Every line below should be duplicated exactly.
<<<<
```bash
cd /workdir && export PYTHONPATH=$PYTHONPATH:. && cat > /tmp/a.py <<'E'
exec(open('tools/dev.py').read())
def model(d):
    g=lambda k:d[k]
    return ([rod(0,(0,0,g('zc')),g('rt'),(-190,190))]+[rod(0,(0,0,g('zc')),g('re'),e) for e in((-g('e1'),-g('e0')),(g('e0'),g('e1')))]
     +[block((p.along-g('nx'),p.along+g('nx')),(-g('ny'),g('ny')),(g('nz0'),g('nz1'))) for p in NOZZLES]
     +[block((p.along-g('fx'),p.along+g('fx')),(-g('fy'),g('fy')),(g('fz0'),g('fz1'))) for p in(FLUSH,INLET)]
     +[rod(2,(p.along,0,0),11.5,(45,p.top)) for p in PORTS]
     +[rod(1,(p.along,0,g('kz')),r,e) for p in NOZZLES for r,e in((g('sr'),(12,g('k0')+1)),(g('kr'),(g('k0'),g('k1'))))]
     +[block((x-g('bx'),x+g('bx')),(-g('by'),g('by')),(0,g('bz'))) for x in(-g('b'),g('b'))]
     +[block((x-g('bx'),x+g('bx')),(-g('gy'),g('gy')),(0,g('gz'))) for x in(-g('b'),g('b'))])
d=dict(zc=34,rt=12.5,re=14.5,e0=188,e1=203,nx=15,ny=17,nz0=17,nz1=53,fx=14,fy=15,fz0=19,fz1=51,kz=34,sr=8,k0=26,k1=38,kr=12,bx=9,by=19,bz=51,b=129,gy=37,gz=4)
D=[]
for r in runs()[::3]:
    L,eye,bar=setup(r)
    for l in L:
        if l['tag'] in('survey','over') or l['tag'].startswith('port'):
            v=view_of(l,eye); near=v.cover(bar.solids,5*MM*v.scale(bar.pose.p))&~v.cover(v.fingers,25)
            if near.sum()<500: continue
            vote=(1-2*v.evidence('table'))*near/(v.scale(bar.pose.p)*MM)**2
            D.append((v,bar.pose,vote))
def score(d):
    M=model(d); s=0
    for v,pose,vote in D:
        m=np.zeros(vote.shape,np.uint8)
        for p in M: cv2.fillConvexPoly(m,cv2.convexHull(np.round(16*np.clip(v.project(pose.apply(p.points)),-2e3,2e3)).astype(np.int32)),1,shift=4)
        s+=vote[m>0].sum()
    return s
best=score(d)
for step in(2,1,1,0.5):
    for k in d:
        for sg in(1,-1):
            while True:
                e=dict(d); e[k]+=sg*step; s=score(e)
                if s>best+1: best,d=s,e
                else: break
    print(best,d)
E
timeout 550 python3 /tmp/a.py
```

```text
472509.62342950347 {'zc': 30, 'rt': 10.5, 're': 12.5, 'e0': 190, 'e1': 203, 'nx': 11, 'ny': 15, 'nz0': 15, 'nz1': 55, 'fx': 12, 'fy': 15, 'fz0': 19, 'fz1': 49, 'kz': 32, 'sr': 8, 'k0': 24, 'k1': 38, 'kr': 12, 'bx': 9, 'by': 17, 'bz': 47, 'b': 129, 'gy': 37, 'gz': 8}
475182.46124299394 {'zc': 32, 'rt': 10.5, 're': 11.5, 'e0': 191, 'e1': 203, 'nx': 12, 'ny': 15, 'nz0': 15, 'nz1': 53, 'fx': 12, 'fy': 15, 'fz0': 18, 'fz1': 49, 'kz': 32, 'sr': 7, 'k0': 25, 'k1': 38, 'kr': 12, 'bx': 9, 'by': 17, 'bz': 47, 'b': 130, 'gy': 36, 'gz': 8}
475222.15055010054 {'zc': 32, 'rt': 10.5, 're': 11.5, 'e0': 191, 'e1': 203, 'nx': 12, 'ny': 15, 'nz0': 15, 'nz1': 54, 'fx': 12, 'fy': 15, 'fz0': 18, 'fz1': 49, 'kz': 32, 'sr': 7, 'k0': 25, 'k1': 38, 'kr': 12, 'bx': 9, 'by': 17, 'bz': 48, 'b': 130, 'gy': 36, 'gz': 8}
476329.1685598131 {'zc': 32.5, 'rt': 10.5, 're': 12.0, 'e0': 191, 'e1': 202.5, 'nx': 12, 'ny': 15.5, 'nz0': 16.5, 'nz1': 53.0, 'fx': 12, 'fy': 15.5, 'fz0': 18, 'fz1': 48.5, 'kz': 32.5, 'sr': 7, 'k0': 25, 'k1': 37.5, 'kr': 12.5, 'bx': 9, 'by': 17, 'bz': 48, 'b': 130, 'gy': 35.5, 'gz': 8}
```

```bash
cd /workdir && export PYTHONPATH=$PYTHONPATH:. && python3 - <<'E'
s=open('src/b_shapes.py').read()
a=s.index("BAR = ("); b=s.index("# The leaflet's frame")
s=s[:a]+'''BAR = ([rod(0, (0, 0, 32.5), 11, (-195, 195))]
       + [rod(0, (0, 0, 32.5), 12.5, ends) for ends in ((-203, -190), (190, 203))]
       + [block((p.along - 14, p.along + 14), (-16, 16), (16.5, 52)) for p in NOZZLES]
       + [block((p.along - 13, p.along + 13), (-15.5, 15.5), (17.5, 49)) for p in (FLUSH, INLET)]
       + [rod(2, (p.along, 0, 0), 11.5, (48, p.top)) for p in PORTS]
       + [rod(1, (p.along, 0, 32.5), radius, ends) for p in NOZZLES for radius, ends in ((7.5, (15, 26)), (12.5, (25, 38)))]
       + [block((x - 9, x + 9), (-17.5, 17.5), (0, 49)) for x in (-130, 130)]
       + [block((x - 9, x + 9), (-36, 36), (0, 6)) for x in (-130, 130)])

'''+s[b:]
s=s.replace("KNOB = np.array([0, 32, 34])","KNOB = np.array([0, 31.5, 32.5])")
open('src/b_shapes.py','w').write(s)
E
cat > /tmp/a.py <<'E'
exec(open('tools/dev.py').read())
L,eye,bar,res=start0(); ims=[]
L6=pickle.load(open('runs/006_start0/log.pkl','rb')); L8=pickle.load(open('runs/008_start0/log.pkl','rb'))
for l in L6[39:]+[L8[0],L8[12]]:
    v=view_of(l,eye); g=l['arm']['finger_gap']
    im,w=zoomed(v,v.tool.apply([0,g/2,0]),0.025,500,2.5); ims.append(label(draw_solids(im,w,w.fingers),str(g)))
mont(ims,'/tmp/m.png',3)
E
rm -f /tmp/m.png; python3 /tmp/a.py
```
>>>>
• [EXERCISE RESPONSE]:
```bash
cd /workdir && export PYTHONPATH=$PYTHONPATH:. && cat > /tmp/a.py <<'E'
exec(open('tools/dev.py').read())
def model(d):
    g=lambda k:d[k]
    return ([rod(0,(0,0,g('zc')),g('rt'),(-190,190))]+[rod(0,(0,0,g('zc')),g('re'),e) for e in((-g('e1'),-g('e0')),(g('e0'),g('e1')))]
     +[block((p.along-g('nx'),p.along+g('nx')),(-g('ny'),g('ny')),(g('nz0'),g('nz1'))) for p in NOZZLES]
     +[block((p.along-g('fx'),p.along+g('fx')),(-g('fy'),g('fy')),(g('fz0'),g('fz1'))) for p in(FLUSH,INLET)]
     +[rod(2,(p.along,0,0),11.5,(45,p.top)) for p in PORTS]
     +[rod(1,(p.along,0,g('kz')),r,e) for p in NOZZLES for r,e in((g('sr'),(12,g('k0')+1)),(g('kr'),(g('k0'),g('k1'))))]
     +[block((x-g('bx'),x+g('bx')),(-g('by'),g('by')),(0,g('bz'))) for x in(-g('b'),g('b'))]
     +[block((x-g('bx'),x+g('bx')),(-g('gy'),g('gy')),(0,g('gz'))) for x in(-g('b'),g('b'))])
d=dict(zc=34,rt=12.5,re=14.5,e0=188,e1=203,nx=15,ny=17,nz0=17,nz1=53,fx=14,fy=15,fz0=19,fz1=51,kz=34,sr=8,k0=26,k1=38,kr=12,bx=9,by=19,bz=51,b=129,gy=37,gz=4)
D=[]
for r in runs()[::3]:
    L,eye,bar=setup(r)
    for l in L:
        if l['tag'] in('survey','over') or l['tag'].startswith('port'):
            v=view_of(l,eye); near=v.cover(bar.solids,5*MM*v.scale(bar.pose.p))&~v.cover(v.fingers,25)
            if near.sum()<500: continue
            vote=(1-2*v.evidence('table'))*near/(v.scale(bar.pose.p)*MM)**2
            D.append((v,bar.pose,vote))
def score(d):
    M=model(d); s=0
    for v,pose,vote in D:
        m=np.zeros(vote.shape,np.uint8)
        for p in M: cv2.fillConvexPoly(m,cv2.convexHull(np.round(16*np.clip(v.project(pose.apply(p.points)),-2e3,2e3)).astype(np.int32)),1,shift=4)
        s+=vote[m>0].sum()
    return s
best=score(d)
for step in(2,1,1,0.5):
    for k in d:
        for sg in(1,-1):
            while True:
                e=dict(d); e[k]+=sg*step; s=score(e)
                if s>best+1: best,d=s,e
                else: break
    print(best,d)
E
timeout 550 python3 /tmp/a.py
```

```text
472509.62342950347 {'zc': 30, 'rt': 10.5, 're': 12.5, 'e0': 190, 'e1': 203, 'nx': 11, 'ny': 15, 'nz0': 15, 'nz1': 55, 'fx': 12, 'fy': 15, 'fz0': 19, 'fz1': 49, 'kz': 32, 'sr': 8, 'k0': 24, 'k1': 38, 'kr': 12, 'bx': 9, 'by': 17, 'bz': 47, 'b': 129, 'gy': 37, 'gz': 8}
475182.46124299394 {'zc': 32, 'rt': 10.5, 're': 11.5, 'e0': 191, 'e1': 203, 'nx': 12, 'ny': 15, 'nz0': 15, 'nz1': 53, 'fx': 12, 'fy': 15, 'fz0': 18, 'fz1': 49, 'kz': 32, 'sr': 7, 'k0': 25, 'k1': 38, 'kr': 12, 'bx': 9, 'by': 17, 'bz': 47, 'b': 130, 'gy': 36, 'gz': 8}
475222.15055010054 {'zc': 32, 'rt': 10.5, 're': 11.5, 'e0': 191, 'e1': 203, 'nx': 12, 'ny': 15, 'nz0': 15, 'nz1': 54, 'fx': 12, 'fy': 15, 'fz0': 18, 'fz1': 49, 'kz': 32, 'sr': 7, 'k0': 25, 'k1': 38, 'kr': 12, 'bx': 9, 'by': 17, 'bz': 48, 'b': 130, 'gy': 36, 'gz': 8}
476329.1685598131 {'zc': 32.5, 'rt': 10.5, 're': 12.0, 'e0': 191, 'e1': 202.5, 'nx': 12, 'ny': 15.5, 'nz0': 16.5, 'nz1': 53.0, 'fx': 12, 'fy': 15.5, 'fz0': 18, 'fz1': 48.5, 'kz': 32.5, 'sr': 7, 'k0': 25, 'k1': 37.5, 'kr': 12.5, 'bx': 9, 'by': 17, 'bz': 48, 'b': 130, 'gy': 35.5, 'gz': 8}
```

```bash
cd /workdir && export PYTHONPATH=$PYTHONPATH:. && python3 - <<'E'
s=open('src/b_shapes.py').read()
a=s.index("BAR = ("); b=s.index("# The leaflet's frame")
s=s[:a]+'''BAR = ([rod(0, (0, 0, 32.5), 11, (-195, 195))]
       + [rod(0, (0, 0, 32.5), 12.5, ends) for ends in ((-203, -190), (190, 203))]
       + [block((p.along - 14, p.along + 14), (-16, 16), (16.5, 52)) for p in NOZZLES]
       + [block((p.along - 13, p.along + 13), (-15.5, 15.5), (17.5, 49)) for p in (FLUSH, INLET)]
       + [rod(2, (p.along, 0, 0), 11.5, (48, p.top)) for p in PORTS]
       + [rod(1, (p.along, 0, 32.5), radius, ends) for p in NOZZLES for radius, ends in ((7.5, (15, 26)), (12.5, (25, 38)))]
       + [block((x - 9, x + 9), (-17.5, 17.5), (0, 49)) for x in (-130, 130)]
       + [block((x - 9, x + 9), (-36, 36), (0, 6)) for x in (-130, 130)])

'''+s[b:]
s=s.replace("KNOB = np.array([0, 32, 34])","KNOB = np.array([0, 31.5, 32.5])")
open('src/b_shapes.py','w').write(s)
E
cat > /tmp/a.py <<'E'
exec(open('tools/dev.py').read())
L,eye,bar,res=start0(); ims=[]
L6=pickle.load(open('runs/006_start0/log.pkl','rb')); L8=pickle.load(open('runs/008_start0/log.pkl','rb'))
for l in L6[39:]+[L8[0],L8[12]]:
    v=view_of(l,eye); g=l['arm']['finger_gap']
    im,w=zoomed(v,v.tool.apply([0,g/2,0]),0.025,500,2.5); ims.append(label(draw_solids(im,w,w.fingers),str(g)))
mont(ims,'/tmp/m.png',3)
E
rm -f /tmp/m.png; python3 /tmp/a.py
```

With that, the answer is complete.